La "suite" que le habían asignado en Zuazaor era un chiste, un espacio que luchaba por mantenerse unido bajo la invasión del moho. El aroma a humedad era tan persistente como las sombras en aquel rincón abandonado del palacio. Aunque ya no estaba entre barrotes, la constante presencia de guardias apostados en la puerta le recordaba que su libertad era tan solo una ilusión.

Refugiada en lo que parecía ser el almacén olvidado del palacio, Neme no pudo evitar un suspiro de alivio. A pesar de todo, este rincón descuidado era un paso adelante, aunque fuera un paso pequeño y reacio.

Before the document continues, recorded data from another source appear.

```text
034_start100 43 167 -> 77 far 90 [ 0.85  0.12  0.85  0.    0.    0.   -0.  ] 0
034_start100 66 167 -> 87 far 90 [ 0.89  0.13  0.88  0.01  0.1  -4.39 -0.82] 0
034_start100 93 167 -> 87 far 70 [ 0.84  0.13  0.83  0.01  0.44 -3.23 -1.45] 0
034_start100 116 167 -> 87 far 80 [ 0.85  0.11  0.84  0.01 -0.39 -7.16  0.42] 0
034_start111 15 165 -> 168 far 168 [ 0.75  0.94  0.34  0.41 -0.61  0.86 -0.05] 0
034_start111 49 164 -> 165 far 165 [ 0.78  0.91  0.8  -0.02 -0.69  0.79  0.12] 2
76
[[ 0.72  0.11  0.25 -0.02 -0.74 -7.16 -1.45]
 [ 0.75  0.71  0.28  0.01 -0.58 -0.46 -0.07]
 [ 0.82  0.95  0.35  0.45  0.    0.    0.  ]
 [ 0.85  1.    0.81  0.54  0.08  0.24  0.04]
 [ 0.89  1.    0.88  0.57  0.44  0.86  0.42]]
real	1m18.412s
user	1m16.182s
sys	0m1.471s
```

«Apenas una mejora, pero una mejora, al fin y al cabo», pensó con un destello de ironía.

Habría apostado su libertad a que sería liberada antes; de hecho, estaba segura de que sería ese mismo día, después de su trato con aquel hombre. Pero claro, había subestimado la pomposidad de las Zyraquens. Ocho días habían tardado en "finalizar los preparativos" para su liberación. Ocho días, el número favorito de la Deidad Inmortal. ¿No era irónico?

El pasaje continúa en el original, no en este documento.